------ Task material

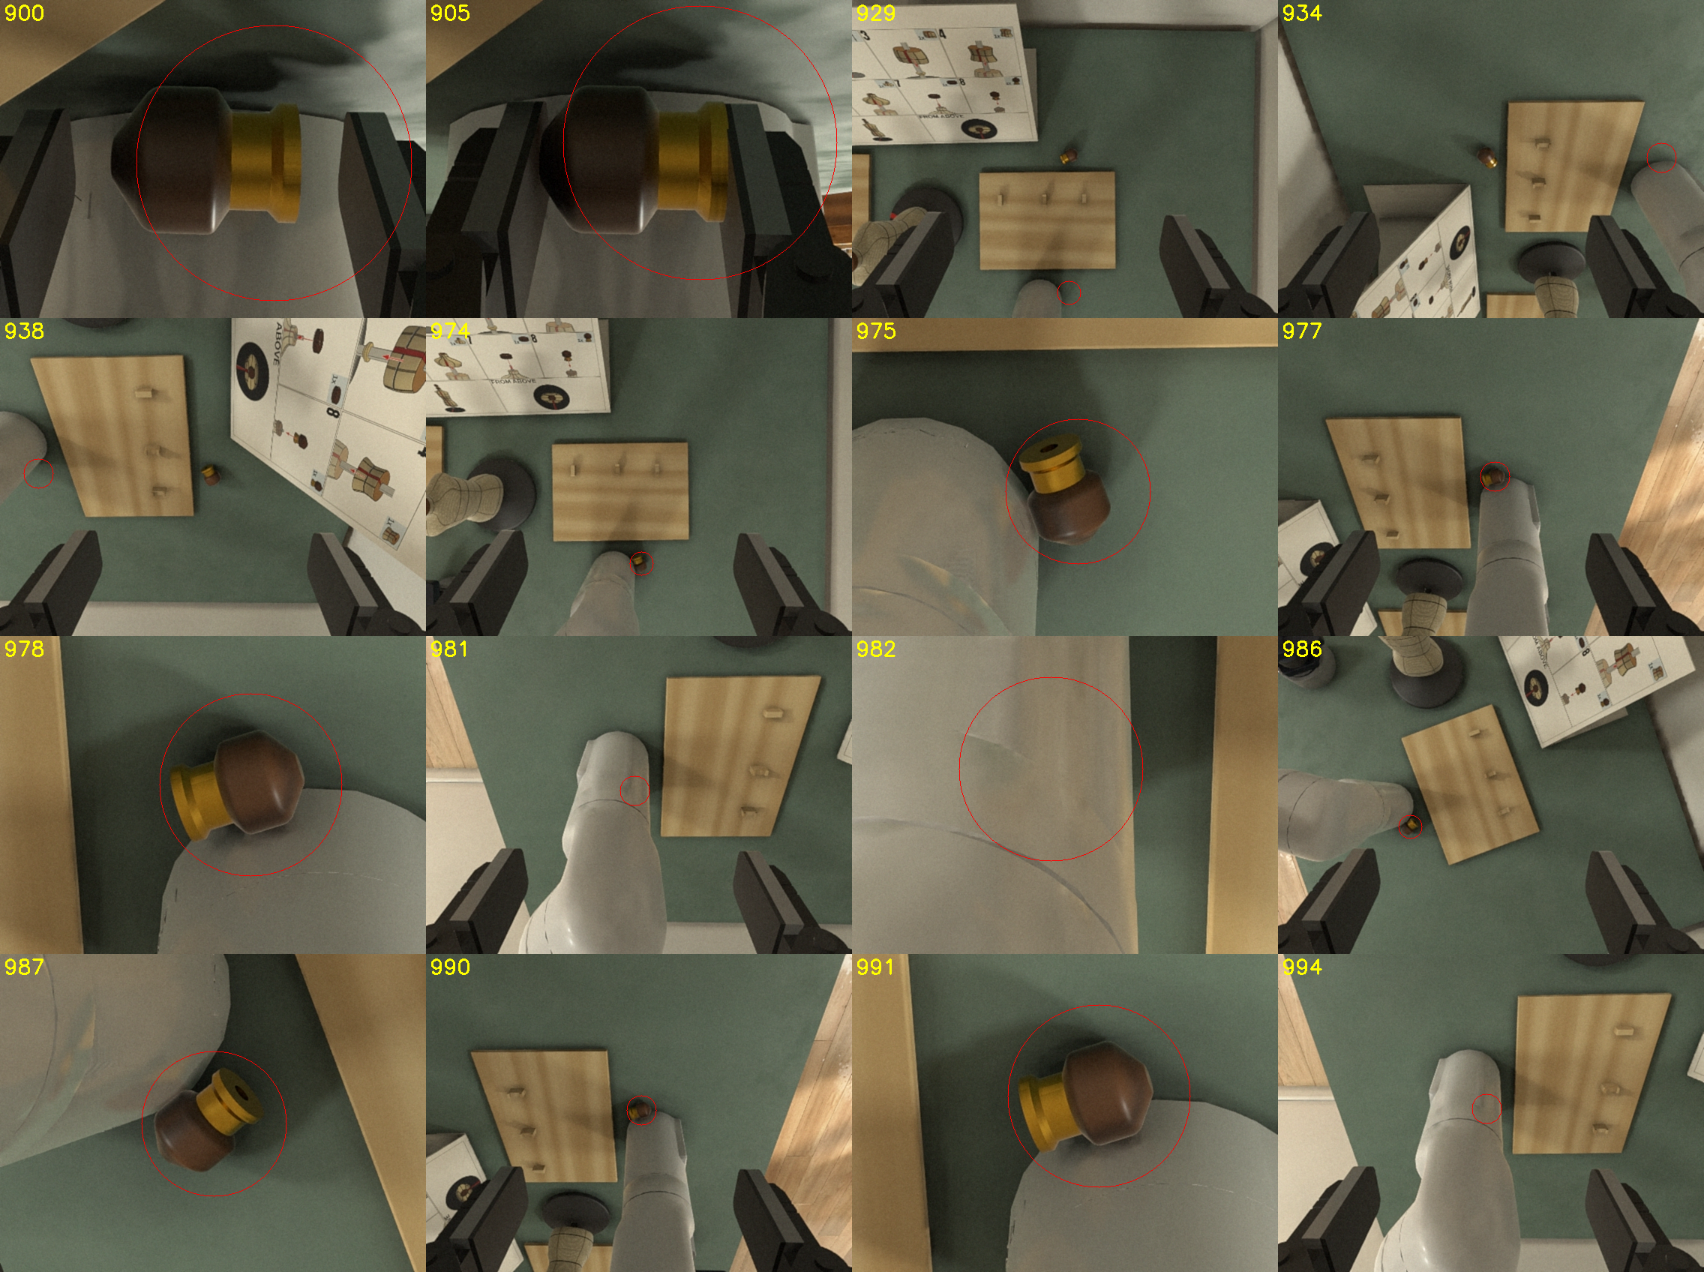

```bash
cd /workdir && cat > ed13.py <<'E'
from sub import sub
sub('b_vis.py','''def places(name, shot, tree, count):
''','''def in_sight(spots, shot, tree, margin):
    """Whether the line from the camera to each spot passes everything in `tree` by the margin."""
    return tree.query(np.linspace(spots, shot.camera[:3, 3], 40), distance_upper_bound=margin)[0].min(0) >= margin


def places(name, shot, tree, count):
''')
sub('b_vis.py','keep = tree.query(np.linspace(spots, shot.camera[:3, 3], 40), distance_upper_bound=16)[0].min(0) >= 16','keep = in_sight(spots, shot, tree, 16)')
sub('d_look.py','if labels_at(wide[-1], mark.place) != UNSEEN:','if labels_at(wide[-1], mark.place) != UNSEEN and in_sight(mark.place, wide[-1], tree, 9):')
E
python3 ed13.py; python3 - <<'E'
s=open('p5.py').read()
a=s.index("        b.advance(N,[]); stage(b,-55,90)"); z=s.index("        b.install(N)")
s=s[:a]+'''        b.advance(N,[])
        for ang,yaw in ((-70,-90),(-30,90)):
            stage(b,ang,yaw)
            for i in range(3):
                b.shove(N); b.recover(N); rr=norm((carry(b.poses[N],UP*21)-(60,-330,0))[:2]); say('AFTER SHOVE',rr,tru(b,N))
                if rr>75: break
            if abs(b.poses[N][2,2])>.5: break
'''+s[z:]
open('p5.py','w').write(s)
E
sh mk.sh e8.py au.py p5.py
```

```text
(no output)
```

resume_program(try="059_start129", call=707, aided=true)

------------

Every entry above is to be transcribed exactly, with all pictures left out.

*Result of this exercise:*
```bash
cd /workdir && cat > ed13.py <<'E'
from sub import sub
sub('b_vis.py','''def places(name, shot, tree, count):
''','''def in_sight(spots, shot, tree, margin):
    """Whether the line from the camera to each spot passes everything in `tree` by the margin."""
    return tree.query(np.linspace(spots, shot.camera[:3, 3], 40), distance_upper_bound=margin)[0].min(0) >= margin


def places(name, shot, tree, count):
''')
sub('b_vis.py','keep = tree.query(np.linspace(spots, shot.camera[:3, 3], 40), distance_upper_bound=16)[0].min(0) >= 16','keep = in_sight(spots, shot, tree, 16)')
sub('d_look.py','if labels_at(wide[-1], mark.place) != UNSEEN:','if labels_at(wide[-1], mark.place) != UNSEEN and in_sight(mark.place, wide[-1], tree, 9):')
E
python3 ed13.py; python3 - <<'E'
s=open('p5.py').read()
a=s.index("        b.advance(N,[]); stage(b,-55,90)"); z=s.index("        b.install(N)")
s=s[:a]+'''        b.advance(N,[])
        for ang,yaw in ((-70,-90),(-30,90)):
            stage(b,ang,yaw)
            for i in range(3):
                b.shove(N); b.recover(N); rr=norm((carry(b.poses[N],UP*21)-(60,-330,0))[:2]); say('AFTER SHOVE',rr,tru(b,N))
                if rr>75: break
            if abs(b.poses[N][2,2])>.5: break
'''+s[z:]
open('p5.py','w').write(s)
E
sh mk.sh e8.py au.py p5.py
```

```text
(no output)
```

resume_program(try="059_start129", call=707, aided=true)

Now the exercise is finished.